Powered By Comcast

Small Business Week Event Lets Entrepreneurs Strut Their Stuff

May 9, 2017

By Eric Seiverling

Small business owners ranging from seasoned veterans to young upstarts gathered at Alloy 26 on Pittsburgh’s North Shore on Tues., May 2 to network, exchange ideas, and to get the chance to appear on national television in hopes of seeing their business dreams become a reality.

The event celebrated Small Business Week, a multi-city program that highlights the contributions, challenges, and influences of small businesses.

The program included a networking and panel discussion moderated by Bill Flanagan, host of “Our Region’s Business” on WPXI-TV and a casting booth where entrepreneurs could apply to be on the hit CNBC reality program The Profit, which features host Marcus Lemonis who puts his own money on the line to help save and grow struggling small businesses across the country.

Participants were able to apply for the program thanks to free Wi-Fi available in Alloy 26’s lobby provided by Comcast Business.

This was the first year for the event, and other cities participating included Atlanta, Philadelphia, Chicago, Nashville, Hartford, and Seattle.

“There are 100,000 small businesses right here in Pennsylvania,” Paul Merritt, regional vice president of business services for Comcast Business, said while meeting attendees before the panel discussion. “We always look for opportunities to highlight small businesses. We realized we have a great show in ‘The Profit’ so we decided to do this event.”

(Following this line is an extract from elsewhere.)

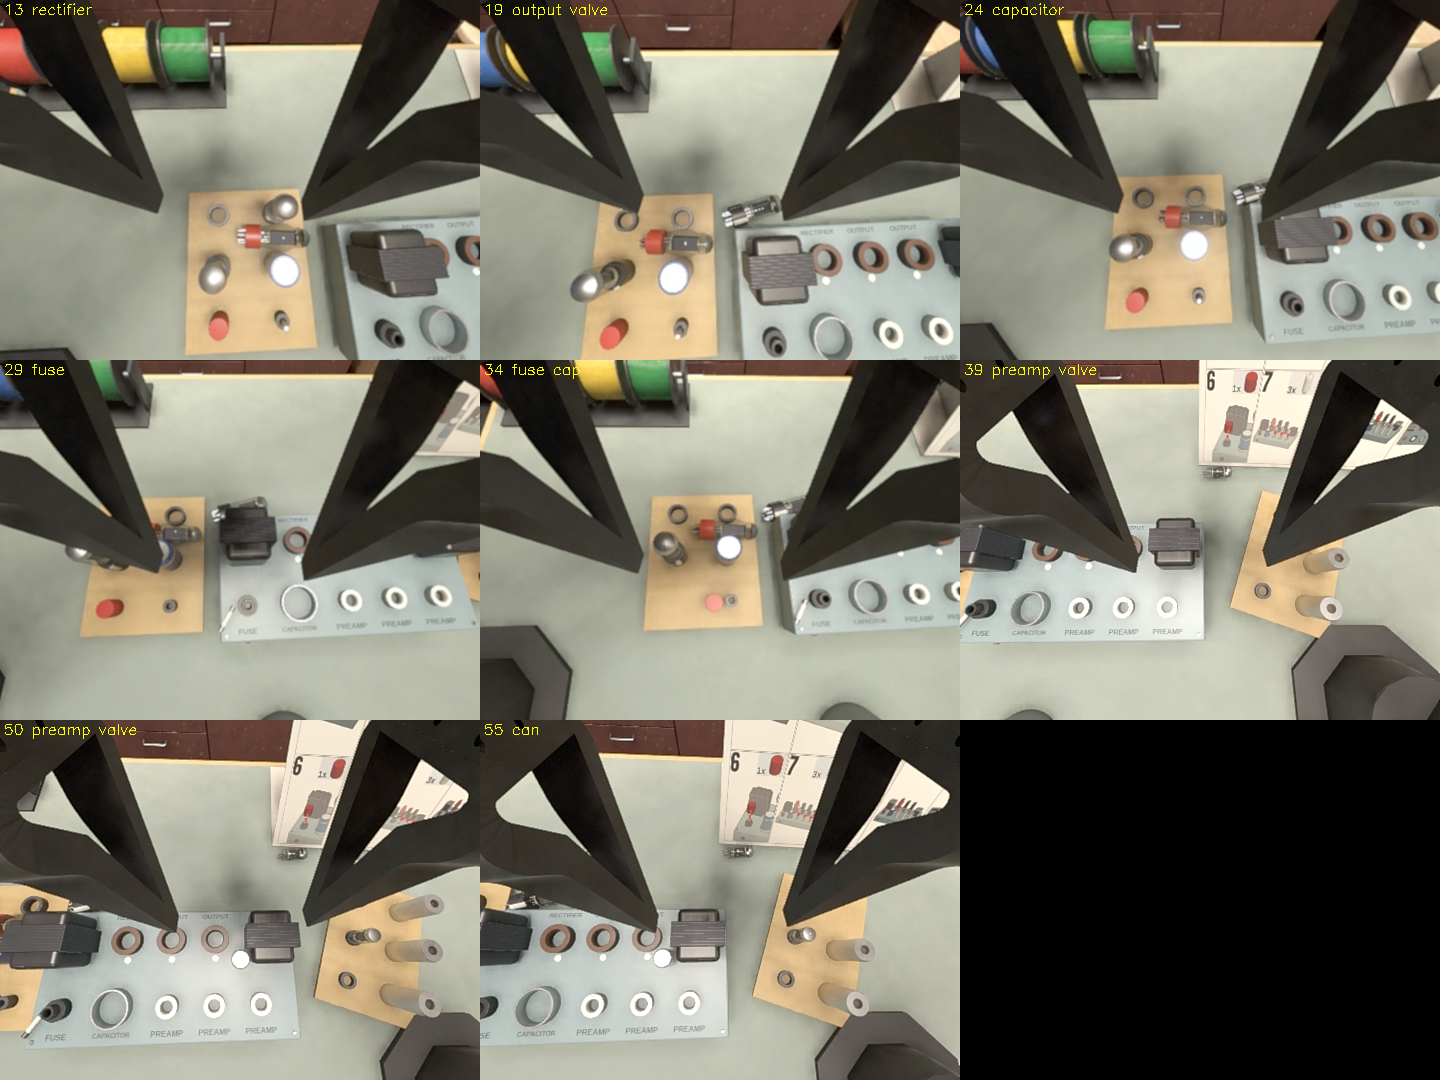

To those in attendance, the morning’s activities were a way to meet like-minded individuals and learn from others.

“Events like this are a really good way to find out what’s going on and get the chance to talk to people,” said Ian Magazine, a Greensburg-based entrepreneur who left Wall Street eight years ago to focus on helping start up companies like PNA Innovations, a bio-tech firm specializing in correcting mutations in human genes. “My finance background translates to any industry. I’m looking for a common ground with someone, and a team to latch on with that could use the experience that I have.”

While Magazine may be a veteran at networking with other entrepreneurs, the event also attracted young hopefuls looking to see their small business dreams come to fruition.

“I’m here to meet everybody because I’m always looking to learn and listen,” said Tyler Coulverson, 27, who hopes his idea for True Body, a spa that inspires people to find spiritual motivation through yoga, massages and facial treatments, will soon come to life. “Just being here is great exposure because I’m still working on securing financing and finding a location for a physical store.”

The hour-long panel discussion featured Flanagan and attendees asking questions to small business owners who have witnessed the impact small businesses have on this region.

Casting.

Casting.

The panel included Adam Paulisick, chief customer officer at MAYA Design; Juan Garrett, executive director of Riverside Center for Innovation; Ilana Diamond, managing director of Alphalab Gear and Mona Pappafava-Ray, president and CEO of General Carbide Corporation.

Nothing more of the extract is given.